Bad news is just creating the
NamedTuplethe first time can be half a second, and I cant optimise that.
Is that the current state of things? A half a second is probably not awful. But e.g. if a user mergers two DimStacks, which merges the layers, does the construction of that NamedTuple also take half a second?
The good news is its more than everything else.
:tada:
I've just looked into this more and the main problem is if we make a NamedTuple of DimArray.
Currently everything goes through the DimStack constructor for NamedTuple{<:DimArray}.
But this is a very complicated type with dimensions for every single array.
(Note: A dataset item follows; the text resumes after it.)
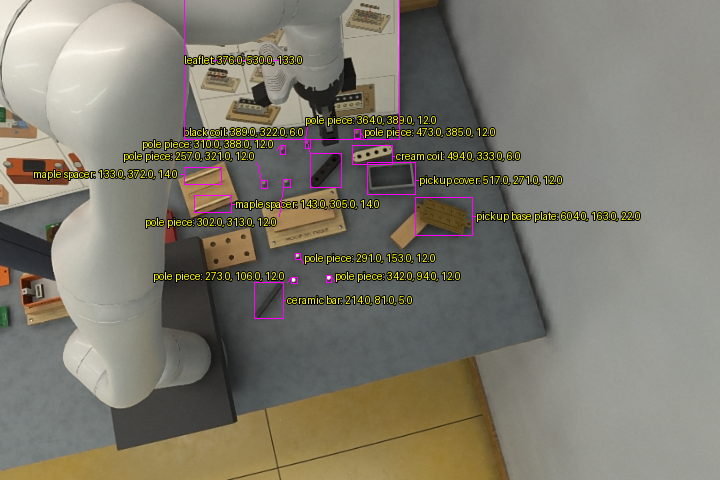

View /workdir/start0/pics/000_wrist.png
We can just skip around it and construct the DimStack directly with the final NamedTuple{<:AbstractArray} from a Vector{<:DimArray} and pay most of the compilation only once for any number of layers.
Reducing the complexity of the DimStack type was one reason for the design being how it is (with dims separate from arrays), I just wasn't thinking about that we were generating that type complexity on the way to constructing the final object anyway, but we didn't have to.
For only 16 layers things should be pretty fast after these changes. I'm getting 0.06 seconds for the first run of DimStack, 0.0001 for the second run.
map also goes through NamedTuple, but we can skip around that too and map over tuples, wrapping the result as NamedTuple.
But I do find it odd that NamedTuple is so much slower to compile than Tuple.